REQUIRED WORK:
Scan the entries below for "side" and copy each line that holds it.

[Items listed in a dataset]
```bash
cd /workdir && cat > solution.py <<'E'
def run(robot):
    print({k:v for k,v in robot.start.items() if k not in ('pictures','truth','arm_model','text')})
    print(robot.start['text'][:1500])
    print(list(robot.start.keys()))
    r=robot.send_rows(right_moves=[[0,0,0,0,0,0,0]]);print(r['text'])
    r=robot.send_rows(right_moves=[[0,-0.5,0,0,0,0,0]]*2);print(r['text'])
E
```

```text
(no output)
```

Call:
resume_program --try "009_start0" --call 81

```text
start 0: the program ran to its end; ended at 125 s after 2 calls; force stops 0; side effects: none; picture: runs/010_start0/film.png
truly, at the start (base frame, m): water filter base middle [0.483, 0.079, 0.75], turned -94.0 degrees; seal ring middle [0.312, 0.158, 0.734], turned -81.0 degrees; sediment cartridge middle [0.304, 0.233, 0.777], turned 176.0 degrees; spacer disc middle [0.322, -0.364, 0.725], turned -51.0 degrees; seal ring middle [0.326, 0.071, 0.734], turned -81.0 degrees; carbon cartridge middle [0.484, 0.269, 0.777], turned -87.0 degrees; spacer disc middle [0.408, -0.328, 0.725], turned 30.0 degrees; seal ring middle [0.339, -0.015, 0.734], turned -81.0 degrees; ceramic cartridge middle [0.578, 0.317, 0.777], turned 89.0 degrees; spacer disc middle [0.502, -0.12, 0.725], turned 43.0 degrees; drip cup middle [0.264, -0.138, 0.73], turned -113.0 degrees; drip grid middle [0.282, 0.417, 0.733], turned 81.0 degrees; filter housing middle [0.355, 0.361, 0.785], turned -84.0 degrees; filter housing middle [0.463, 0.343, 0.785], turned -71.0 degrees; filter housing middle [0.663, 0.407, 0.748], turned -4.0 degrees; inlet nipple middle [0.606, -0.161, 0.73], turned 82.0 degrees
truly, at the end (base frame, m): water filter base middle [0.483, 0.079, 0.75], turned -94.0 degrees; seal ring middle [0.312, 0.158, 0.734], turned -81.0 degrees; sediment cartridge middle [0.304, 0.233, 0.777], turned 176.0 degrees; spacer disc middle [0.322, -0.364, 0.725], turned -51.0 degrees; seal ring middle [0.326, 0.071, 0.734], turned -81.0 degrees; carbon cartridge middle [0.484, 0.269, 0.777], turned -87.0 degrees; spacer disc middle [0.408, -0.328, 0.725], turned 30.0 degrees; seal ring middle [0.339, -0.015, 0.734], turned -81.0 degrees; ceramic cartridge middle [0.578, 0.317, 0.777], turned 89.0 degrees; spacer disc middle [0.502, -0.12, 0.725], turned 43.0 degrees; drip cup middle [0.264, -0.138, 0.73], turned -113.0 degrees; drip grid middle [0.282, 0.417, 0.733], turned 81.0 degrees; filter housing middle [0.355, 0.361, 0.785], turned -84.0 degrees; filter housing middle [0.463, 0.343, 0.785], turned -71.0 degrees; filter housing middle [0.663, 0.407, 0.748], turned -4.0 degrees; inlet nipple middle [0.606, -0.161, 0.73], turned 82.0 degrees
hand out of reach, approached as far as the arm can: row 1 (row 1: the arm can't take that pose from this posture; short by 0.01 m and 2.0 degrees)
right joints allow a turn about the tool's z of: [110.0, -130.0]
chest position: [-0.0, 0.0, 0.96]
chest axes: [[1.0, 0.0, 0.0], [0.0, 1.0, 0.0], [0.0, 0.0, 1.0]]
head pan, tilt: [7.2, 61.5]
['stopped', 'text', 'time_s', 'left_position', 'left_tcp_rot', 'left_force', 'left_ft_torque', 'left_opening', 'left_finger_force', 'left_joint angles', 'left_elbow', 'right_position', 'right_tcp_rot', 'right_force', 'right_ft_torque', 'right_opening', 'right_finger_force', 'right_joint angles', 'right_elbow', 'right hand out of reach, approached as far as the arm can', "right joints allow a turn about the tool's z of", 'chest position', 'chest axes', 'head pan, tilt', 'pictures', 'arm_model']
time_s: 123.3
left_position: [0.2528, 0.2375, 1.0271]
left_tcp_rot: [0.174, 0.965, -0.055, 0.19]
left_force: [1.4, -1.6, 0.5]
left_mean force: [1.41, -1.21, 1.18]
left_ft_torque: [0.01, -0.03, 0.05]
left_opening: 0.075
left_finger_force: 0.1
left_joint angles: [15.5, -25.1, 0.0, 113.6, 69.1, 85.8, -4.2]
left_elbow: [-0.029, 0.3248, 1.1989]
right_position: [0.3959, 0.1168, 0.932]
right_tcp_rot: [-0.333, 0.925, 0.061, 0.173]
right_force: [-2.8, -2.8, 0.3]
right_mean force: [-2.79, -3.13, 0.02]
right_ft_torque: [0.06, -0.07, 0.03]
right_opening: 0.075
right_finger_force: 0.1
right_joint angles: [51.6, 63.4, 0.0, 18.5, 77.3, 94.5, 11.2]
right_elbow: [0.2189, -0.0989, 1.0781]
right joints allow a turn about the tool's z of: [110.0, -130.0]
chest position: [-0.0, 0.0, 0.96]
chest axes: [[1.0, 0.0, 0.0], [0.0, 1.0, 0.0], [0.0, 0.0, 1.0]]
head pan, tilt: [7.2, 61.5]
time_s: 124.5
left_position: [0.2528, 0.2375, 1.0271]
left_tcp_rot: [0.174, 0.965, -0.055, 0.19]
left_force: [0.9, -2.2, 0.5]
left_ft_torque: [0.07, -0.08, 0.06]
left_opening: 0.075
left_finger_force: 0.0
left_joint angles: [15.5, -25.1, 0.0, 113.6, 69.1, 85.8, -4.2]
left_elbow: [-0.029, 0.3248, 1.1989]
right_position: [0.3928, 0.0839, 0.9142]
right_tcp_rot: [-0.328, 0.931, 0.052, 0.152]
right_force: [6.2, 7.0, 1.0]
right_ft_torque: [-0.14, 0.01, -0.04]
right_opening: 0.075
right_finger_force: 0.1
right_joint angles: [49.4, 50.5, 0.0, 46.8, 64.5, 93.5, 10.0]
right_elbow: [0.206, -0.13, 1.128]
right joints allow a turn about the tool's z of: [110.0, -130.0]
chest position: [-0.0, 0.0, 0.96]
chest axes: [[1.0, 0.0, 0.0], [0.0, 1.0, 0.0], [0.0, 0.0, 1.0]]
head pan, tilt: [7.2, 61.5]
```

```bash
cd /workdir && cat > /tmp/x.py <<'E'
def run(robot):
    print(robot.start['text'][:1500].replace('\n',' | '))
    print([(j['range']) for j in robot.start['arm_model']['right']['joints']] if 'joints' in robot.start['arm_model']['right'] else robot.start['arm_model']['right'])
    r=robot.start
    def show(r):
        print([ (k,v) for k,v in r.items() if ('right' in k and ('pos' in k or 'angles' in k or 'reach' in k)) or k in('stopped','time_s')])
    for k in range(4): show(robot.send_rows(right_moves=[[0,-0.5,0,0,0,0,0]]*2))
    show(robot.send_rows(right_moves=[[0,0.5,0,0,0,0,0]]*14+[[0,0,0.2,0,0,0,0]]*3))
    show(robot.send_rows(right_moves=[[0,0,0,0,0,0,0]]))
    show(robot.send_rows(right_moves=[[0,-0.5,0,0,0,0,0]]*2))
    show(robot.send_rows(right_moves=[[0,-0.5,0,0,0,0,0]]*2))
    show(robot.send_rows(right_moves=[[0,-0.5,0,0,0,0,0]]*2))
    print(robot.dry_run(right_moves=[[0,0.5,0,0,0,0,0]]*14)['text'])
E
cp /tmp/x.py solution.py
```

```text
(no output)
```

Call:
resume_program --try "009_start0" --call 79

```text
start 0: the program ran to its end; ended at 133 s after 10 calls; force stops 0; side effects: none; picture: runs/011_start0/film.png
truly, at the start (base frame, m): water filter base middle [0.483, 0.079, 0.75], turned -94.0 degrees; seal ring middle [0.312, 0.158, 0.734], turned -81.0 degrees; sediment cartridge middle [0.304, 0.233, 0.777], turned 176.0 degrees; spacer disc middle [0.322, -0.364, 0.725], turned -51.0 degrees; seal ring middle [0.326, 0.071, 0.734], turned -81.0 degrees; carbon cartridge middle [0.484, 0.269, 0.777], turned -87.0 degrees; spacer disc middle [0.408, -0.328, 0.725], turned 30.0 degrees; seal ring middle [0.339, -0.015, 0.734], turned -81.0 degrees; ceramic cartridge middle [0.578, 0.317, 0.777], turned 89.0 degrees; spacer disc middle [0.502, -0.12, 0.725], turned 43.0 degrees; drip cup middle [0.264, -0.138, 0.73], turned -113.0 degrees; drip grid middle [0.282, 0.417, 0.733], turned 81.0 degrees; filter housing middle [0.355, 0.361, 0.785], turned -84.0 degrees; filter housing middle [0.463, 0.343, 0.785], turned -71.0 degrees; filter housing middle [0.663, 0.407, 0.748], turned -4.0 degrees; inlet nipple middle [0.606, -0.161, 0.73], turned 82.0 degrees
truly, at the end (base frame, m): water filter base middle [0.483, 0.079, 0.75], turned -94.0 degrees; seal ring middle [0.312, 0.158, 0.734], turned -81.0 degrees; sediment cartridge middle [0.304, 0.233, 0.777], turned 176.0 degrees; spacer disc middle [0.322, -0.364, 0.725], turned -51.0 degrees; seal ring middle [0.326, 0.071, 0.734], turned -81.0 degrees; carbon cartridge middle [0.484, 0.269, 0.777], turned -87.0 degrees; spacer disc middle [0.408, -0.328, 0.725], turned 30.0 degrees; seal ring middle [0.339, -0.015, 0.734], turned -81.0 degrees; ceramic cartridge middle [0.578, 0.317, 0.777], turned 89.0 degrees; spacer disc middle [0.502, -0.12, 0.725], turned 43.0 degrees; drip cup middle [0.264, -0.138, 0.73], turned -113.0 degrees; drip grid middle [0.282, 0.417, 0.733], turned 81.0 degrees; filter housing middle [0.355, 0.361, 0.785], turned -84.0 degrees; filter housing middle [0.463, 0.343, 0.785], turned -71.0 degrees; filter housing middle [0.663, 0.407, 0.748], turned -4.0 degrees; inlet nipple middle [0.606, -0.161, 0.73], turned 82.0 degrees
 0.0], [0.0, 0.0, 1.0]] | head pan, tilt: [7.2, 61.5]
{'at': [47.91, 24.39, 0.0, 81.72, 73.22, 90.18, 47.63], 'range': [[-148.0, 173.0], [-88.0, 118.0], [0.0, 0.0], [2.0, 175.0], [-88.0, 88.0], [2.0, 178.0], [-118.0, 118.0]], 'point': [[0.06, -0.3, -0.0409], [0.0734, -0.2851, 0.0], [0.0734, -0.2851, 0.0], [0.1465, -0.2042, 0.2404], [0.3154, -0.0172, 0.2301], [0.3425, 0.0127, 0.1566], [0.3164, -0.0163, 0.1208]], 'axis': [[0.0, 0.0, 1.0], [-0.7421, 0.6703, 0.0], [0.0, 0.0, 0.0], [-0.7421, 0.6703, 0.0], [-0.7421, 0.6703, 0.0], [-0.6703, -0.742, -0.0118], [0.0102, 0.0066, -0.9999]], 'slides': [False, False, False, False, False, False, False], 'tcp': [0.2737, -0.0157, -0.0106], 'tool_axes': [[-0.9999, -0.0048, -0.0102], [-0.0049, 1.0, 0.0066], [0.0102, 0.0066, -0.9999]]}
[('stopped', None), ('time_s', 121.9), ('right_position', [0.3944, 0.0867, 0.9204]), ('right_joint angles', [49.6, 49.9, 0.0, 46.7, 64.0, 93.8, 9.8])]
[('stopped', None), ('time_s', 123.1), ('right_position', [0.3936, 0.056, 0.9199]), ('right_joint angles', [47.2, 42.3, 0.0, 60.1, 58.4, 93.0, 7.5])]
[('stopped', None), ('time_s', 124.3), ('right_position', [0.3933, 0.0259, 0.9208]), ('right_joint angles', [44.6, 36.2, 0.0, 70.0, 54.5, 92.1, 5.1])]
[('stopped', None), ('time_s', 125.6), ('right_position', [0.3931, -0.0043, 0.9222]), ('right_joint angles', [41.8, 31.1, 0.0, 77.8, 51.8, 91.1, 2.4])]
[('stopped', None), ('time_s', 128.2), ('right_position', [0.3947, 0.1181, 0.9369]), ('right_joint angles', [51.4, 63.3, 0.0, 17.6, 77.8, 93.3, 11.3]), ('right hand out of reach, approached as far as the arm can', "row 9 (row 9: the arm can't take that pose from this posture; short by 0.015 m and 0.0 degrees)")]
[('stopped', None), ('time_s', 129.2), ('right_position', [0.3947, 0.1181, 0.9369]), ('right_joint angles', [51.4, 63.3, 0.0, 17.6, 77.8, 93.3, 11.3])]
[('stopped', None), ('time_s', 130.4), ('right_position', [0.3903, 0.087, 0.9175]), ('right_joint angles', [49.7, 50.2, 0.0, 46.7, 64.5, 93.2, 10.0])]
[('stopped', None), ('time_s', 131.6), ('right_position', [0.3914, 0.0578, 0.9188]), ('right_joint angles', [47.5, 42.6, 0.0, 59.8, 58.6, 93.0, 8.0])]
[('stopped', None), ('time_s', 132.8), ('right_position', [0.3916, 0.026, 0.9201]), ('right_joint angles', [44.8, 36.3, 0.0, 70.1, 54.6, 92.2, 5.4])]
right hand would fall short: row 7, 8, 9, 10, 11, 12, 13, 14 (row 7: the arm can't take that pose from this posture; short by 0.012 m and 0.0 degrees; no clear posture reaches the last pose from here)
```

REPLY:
start 0: the program ran to its end; ended at 125 s after 2 calls; force stops 0; side effects: none; picture: runs/010_start0/film.png
start 0: the program ran to its end; ended at 133 s after 10 calls; force stops 0; side effects: none; picture: runs/011_start0/film.png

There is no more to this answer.